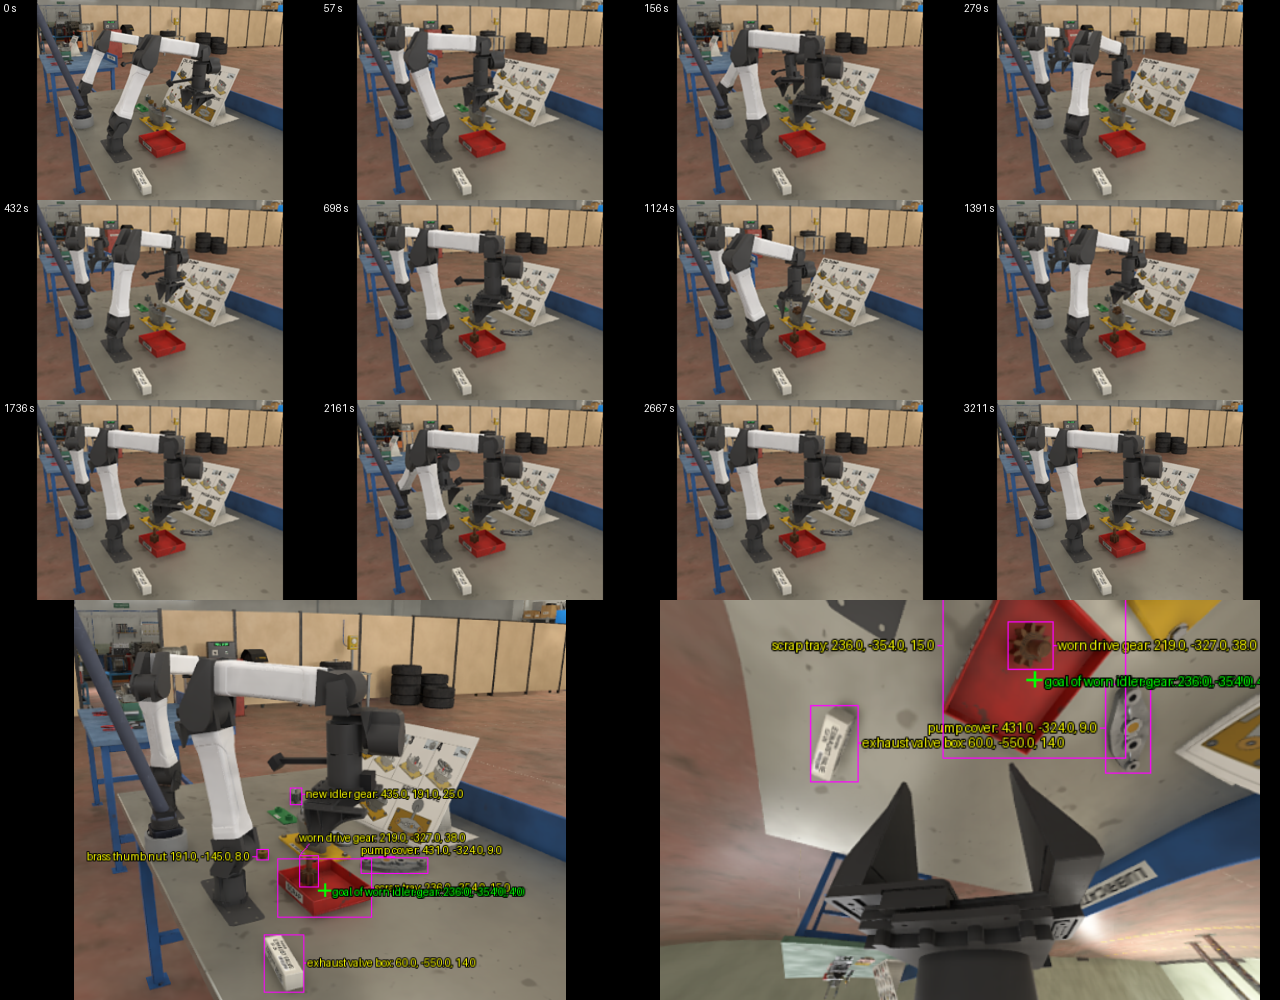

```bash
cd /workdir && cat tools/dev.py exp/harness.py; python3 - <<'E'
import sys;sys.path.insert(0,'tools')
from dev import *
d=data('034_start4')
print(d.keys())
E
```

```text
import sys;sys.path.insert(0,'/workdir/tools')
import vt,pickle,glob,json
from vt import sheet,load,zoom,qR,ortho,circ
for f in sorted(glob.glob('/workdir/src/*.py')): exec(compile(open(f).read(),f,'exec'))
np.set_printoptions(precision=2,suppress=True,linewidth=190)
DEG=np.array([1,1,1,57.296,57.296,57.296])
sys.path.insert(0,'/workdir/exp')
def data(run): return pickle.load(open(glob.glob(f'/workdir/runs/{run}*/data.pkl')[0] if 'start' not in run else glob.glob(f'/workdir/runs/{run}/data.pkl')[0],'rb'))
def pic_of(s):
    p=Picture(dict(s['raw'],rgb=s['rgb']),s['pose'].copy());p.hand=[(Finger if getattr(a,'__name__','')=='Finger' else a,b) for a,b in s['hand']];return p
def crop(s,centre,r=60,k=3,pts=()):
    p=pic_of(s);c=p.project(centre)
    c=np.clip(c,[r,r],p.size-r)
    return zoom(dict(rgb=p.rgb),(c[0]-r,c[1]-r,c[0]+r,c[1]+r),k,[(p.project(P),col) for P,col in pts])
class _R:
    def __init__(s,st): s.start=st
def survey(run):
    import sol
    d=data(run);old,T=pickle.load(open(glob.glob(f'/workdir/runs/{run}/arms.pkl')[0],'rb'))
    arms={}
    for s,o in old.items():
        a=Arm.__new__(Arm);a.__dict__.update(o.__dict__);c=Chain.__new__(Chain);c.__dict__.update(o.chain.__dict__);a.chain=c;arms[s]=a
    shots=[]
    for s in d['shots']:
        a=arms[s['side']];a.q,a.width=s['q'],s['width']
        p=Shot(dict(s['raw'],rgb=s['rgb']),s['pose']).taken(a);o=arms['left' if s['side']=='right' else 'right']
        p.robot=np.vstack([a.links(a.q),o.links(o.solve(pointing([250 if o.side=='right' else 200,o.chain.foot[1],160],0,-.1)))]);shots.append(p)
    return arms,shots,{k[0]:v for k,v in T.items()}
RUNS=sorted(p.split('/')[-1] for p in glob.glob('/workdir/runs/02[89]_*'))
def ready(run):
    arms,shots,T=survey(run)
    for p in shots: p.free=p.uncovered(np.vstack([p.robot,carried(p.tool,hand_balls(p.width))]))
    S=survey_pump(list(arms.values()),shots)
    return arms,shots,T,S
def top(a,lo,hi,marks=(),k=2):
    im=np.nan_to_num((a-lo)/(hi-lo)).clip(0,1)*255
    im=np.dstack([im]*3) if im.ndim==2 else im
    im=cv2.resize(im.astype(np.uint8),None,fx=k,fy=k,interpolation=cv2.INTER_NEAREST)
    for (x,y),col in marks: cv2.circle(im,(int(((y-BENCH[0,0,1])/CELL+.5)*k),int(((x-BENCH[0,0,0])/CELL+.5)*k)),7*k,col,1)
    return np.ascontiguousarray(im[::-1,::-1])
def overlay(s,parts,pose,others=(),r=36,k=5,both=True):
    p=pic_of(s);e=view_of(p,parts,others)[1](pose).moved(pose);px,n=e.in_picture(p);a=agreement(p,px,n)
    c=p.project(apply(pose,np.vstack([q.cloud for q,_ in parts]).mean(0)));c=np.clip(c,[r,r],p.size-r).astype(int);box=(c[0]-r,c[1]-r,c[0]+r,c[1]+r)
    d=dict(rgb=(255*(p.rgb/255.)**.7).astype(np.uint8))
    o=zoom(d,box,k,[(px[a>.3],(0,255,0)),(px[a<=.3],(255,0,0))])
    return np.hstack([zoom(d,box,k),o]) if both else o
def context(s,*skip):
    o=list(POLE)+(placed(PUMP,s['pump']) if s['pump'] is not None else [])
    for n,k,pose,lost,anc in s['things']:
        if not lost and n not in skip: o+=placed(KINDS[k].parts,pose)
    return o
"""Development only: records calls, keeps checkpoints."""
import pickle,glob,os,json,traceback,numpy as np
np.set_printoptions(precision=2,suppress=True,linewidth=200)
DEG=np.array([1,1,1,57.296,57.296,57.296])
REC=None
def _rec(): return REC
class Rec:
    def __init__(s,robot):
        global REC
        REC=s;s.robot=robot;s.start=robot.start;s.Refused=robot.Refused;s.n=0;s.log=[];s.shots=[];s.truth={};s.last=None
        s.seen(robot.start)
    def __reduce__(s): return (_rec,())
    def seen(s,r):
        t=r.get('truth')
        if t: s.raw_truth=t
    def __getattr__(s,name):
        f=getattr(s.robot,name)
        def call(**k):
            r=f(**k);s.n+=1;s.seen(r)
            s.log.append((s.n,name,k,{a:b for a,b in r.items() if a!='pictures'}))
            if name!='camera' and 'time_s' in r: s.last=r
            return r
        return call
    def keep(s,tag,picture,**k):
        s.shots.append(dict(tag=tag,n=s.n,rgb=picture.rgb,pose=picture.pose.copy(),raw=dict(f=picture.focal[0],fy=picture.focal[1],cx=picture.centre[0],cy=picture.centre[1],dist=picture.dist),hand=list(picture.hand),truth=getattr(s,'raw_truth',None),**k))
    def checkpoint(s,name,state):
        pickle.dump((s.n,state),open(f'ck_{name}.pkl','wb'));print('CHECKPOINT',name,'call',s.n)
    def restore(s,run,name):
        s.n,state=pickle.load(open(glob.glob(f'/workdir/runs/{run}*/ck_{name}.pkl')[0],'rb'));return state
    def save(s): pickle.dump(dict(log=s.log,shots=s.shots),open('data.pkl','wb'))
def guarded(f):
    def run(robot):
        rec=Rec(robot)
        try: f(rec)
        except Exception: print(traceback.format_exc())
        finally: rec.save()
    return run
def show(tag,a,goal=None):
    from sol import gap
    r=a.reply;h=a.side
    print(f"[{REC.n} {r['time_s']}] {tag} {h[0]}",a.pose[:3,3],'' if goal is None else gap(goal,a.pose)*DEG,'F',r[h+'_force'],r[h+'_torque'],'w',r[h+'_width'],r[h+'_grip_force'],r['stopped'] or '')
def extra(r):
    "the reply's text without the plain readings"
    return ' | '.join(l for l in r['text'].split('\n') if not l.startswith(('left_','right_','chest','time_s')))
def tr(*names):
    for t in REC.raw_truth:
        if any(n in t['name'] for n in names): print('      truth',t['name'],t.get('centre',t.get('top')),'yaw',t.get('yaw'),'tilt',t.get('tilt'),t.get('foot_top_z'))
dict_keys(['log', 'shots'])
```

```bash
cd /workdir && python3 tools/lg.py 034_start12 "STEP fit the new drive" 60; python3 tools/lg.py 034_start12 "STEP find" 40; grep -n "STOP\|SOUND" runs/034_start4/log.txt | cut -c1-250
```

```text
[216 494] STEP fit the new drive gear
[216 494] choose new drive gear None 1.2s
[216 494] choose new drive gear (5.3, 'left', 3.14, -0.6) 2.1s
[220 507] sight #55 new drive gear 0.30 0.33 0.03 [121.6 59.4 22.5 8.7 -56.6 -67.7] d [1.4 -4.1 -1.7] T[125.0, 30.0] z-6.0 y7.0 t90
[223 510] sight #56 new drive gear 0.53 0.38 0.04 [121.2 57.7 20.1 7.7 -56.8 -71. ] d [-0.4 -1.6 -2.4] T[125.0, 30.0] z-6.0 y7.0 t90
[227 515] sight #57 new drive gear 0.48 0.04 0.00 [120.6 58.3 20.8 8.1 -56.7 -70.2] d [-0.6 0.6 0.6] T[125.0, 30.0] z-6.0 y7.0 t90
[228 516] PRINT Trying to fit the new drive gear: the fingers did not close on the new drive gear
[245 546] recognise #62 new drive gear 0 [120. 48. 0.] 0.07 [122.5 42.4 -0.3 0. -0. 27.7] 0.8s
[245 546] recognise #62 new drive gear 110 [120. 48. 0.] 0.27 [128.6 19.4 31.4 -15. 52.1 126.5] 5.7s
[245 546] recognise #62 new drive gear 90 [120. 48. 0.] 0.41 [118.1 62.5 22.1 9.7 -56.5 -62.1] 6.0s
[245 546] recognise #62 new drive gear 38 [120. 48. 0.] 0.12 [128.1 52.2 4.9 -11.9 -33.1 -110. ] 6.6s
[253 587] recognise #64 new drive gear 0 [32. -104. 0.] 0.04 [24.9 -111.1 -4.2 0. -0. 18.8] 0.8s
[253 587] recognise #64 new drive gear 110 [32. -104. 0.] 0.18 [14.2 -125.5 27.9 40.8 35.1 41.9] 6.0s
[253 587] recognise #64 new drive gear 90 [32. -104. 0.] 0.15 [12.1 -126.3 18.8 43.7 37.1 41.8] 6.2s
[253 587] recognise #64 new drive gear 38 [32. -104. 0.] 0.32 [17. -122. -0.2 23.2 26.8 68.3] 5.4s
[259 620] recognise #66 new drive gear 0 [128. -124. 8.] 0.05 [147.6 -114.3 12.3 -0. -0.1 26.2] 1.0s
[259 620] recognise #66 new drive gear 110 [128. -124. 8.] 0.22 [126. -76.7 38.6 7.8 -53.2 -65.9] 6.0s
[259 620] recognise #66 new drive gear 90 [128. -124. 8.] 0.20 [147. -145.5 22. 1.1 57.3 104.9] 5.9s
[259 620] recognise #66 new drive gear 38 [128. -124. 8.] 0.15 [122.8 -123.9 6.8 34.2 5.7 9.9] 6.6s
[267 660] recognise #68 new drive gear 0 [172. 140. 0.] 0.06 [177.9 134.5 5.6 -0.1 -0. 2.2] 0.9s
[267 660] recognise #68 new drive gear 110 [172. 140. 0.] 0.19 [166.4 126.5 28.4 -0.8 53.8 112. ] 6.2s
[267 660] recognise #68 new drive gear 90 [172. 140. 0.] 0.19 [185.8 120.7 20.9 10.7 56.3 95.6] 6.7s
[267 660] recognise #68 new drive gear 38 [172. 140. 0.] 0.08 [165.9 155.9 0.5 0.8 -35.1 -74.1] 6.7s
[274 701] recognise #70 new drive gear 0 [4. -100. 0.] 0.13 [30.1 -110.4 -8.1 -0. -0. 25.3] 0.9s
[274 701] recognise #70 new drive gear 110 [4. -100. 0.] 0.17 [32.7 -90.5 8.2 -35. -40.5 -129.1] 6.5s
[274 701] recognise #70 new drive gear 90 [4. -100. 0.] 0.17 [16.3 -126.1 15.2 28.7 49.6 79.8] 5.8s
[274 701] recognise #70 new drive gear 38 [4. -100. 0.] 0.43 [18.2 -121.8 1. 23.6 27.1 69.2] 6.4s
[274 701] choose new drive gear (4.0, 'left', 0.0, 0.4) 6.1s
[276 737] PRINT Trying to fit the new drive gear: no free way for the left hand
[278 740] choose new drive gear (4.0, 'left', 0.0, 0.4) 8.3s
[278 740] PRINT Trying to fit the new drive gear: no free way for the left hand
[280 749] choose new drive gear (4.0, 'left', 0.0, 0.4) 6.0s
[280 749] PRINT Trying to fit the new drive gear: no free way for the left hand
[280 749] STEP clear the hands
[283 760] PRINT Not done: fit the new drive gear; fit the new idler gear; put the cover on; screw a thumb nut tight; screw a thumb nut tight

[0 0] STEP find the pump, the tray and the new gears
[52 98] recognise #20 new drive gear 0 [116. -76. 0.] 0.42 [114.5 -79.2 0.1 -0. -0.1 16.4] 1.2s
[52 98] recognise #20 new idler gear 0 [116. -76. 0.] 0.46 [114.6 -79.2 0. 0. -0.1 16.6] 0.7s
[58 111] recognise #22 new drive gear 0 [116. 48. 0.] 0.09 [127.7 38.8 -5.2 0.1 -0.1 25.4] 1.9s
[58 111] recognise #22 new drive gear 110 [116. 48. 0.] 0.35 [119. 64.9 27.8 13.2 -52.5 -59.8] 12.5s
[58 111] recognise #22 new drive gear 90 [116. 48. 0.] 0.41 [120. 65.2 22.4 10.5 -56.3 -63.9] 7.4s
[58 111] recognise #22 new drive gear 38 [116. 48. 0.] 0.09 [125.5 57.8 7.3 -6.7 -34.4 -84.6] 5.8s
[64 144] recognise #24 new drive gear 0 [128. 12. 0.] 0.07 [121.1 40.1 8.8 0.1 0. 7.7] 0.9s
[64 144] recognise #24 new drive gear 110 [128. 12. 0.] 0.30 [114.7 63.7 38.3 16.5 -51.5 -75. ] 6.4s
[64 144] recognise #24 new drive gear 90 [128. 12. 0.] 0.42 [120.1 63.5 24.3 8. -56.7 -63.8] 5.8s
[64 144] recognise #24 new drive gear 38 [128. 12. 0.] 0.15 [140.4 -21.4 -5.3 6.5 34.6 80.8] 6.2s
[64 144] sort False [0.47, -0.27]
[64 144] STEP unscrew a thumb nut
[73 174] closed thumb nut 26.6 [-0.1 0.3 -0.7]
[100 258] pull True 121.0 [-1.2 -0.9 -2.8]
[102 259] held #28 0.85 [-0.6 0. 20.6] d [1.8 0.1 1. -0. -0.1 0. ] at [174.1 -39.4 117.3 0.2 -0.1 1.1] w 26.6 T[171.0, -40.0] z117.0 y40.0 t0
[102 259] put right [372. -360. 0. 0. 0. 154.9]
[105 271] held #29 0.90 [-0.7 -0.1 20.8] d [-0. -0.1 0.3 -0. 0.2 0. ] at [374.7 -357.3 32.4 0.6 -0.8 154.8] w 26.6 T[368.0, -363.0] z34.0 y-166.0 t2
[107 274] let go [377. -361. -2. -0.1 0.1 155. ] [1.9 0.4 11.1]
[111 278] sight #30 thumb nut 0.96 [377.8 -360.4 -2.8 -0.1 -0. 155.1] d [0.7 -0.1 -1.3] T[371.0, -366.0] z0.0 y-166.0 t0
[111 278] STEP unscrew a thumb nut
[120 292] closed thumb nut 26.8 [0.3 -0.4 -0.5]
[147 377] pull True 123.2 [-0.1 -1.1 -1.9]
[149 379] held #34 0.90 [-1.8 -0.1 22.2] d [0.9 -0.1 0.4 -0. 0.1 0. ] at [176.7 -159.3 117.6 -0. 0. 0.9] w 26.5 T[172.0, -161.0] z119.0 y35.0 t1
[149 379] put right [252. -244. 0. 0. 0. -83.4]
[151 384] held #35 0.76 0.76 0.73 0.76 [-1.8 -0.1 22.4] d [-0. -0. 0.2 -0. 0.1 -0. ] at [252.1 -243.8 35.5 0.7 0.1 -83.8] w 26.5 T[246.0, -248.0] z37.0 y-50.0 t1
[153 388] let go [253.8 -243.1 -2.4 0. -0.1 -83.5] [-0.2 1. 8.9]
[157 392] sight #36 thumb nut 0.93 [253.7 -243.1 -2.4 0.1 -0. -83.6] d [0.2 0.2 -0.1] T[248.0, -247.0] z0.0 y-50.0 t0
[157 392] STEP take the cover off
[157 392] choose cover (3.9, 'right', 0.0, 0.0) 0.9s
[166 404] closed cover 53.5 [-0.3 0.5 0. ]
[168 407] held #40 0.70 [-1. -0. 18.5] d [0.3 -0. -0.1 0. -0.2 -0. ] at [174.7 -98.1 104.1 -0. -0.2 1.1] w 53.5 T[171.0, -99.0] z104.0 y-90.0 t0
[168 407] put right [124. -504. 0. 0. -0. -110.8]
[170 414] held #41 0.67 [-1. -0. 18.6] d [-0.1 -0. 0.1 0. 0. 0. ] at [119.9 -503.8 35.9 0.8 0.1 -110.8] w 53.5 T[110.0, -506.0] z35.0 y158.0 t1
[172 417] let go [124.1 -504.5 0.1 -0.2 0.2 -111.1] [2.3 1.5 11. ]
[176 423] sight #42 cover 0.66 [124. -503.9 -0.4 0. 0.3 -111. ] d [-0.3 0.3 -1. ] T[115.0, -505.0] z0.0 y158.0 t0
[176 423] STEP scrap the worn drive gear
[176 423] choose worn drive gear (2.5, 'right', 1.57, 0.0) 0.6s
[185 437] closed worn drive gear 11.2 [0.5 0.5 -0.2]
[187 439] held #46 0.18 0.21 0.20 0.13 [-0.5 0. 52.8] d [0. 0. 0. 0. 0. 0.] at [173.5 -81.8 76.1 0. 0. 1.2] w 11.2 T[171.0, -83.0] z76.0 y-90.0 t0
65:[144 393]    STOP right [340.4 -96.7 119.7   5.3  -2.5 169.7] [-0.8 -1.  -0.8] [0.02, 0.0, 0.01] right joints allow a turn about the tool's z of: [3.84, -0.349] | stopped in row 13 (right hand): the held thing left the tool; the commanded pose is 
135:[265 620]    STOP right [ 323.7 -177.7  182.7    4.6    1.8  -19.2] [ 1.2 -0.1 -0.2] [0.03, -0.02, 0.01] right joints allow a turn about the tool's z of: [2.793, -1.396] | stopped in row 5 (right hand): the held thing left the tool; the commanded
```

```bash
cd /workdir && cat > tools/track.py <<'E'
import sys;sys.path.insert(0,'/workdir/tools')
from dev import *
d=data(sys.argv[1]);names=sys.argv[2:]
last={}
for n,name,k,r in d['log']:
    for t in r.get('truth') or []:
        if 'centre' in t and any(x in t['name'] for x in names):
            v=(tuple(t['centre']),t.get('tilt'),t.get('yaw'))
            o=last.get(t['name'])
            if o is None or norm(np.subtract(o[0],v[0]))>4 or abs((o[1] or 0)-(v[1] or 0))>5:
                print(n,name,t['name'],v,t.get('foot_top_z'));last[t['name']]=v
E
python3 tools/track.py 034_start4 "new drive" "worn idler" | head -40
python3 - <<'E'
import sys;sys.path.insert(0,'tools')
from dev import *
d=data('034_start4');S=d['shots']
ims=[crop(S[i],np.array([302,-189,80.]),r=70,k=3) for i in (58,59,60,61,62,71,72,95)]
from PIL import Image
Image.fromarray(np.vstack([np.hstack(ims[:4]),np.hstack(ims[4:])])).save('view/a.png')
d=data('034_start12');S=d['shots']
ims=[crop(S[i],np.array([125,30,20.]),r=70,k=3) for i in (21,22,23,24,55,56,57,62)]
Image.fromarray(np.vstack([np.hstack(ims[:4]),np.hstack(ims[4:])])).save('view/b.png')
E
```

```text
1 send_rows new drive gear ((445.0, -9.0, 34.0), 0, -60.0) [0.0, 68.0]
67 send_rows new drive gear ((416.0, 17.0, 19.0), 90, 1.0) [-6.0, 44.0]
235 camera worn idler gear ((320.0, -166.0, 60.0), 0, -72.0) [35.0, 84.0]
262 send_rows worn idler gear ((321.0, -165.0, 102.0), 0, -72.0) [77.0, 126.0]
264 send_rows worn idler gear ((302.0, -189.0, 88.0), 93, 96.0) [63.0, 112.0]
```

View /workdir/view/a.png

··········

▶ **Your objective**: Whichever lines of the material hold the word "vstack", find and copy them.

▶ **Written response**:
        p.robot=np.vstack([a.links(a.q),o.links(o.solve(pointing([250 if o.side=='right' else 200,o.chain.foot[1],160],0,-.1)))]);shots.append(p)
    for p in shots: p.free=p.uncovered(np.vstack([p.robot,carried(p.tool,hand_balls(p.width))]))
    c=p.project(apply(pose,np.vstack([q.cloud for q,_ in parts]).mean(0)));c=np.clip(c,[r,r],p.size-r).astype(int);box=(c[0]-r,c[1]-r,c[0]+r,c[1]+r)
Image.fromarray(np.vstack([np.hstack(ims[:4]),np.hstack(ims[4:])])).save('view/a.png')
Image.fromarray(np.vstack([np.hstack(ims[:4]),np.hstack(ims[4:])])).save('view/b.png')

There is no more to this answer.